I had a post all prepped for today, but upon remembering that tomorrow is International Women’s Day, knew that was what I had to talk about. Though it’s been observed by some since the early 1900s, technology and social movements have boosted its prominence in recent years.
Women are an amazing, impressive, phenomenal part of humanity. I actually wish we didn’t need a special day to recognize those qualities, or to acknowledge the challenges that so many women face every day. But sometimes the reminder is helpful.
I am grateful beyond words for all of the amazing women in my life, and everyone who supports them. I have a sister, two moms, best friends who might as well be sisters, cousins, aunts, grandmothers, and peers who have shown me how resilient we can be, how tenacious, how compassionate. Who have shown me that a person can be both gentle and strong. Who have reminded me that opportunities are meant to be sought after — or created if need be. Who have picked me up and held my hand and stood by my side. Who have pushed me to be better. Who have taught me not to take crap from anybody. Who have chosen kindness and perseverance when it would have been so much easier to be less. Who go the extra mile because it’s the right thing to do.
Unfortunately, injustices still creep into a broken world. I refused to wear dresses for years when I was small because some boys had laughed at me and convinced me that being girly was a bad thing. I was 7 and outraged when I realized the Constitution and Declaration of Independence only said “all men” (and then horrified when I learned it didn’t even mean all men). As an adult, I try not to walk alone at night, don’t walk with headphones in, try not to have my hair in a ponytail when I go for a run. I have friends who are expected to cook, clean, and work for no other fact than that of being female. I have been in homes where women are not allowed to be equal shareholders. I have been in churches where women speaking was scandalous. I am saddened when the stories of women who changed the world were overlooked, and embarrassed that I didn’t go looking for them.
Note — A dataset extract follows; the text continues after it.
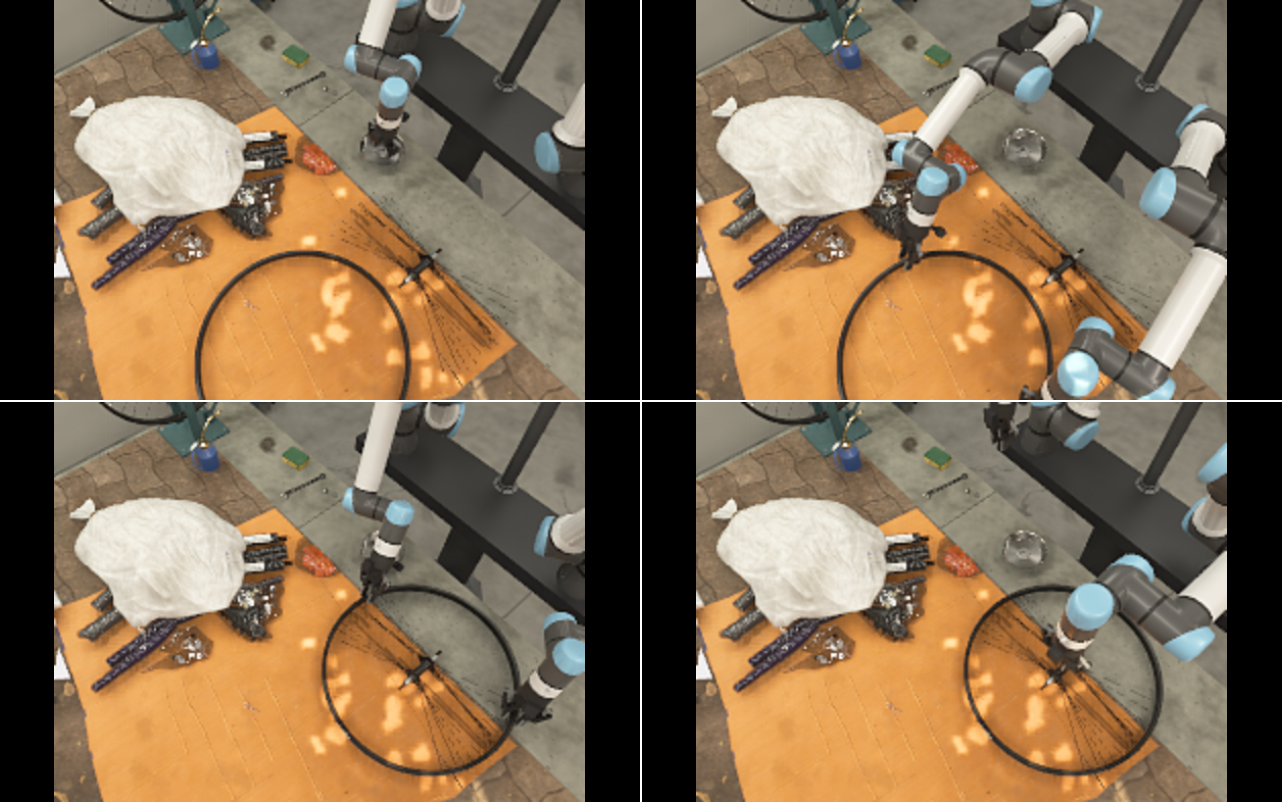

I don’t lament my experiences — but I don’t want my little sister, my young friends, or anyone in the generations to come to have to be told that they are lesser, to be threatened, to be put down, to be pushed aside, to be hurt senselessly. We still have work to do. It doesn’t matter who you are, you’re nothing less than wonderful. No one is perfect, of course. But you’ve got potential and worth and, I hope, ever-increasing opportunities.
None of us got here without remarkable women. If you are a woman, I hope you start to understand how remarkable you are. It took me until well into emerging adulthood to start valuing myself the way I should, and I cannot say thank you enough to the women and men who helped me do that. I hope we use this moment to appreciate the women in our lives for not just all they do, but all they are, and keep working toward a future that prioritizes equity and common humanity.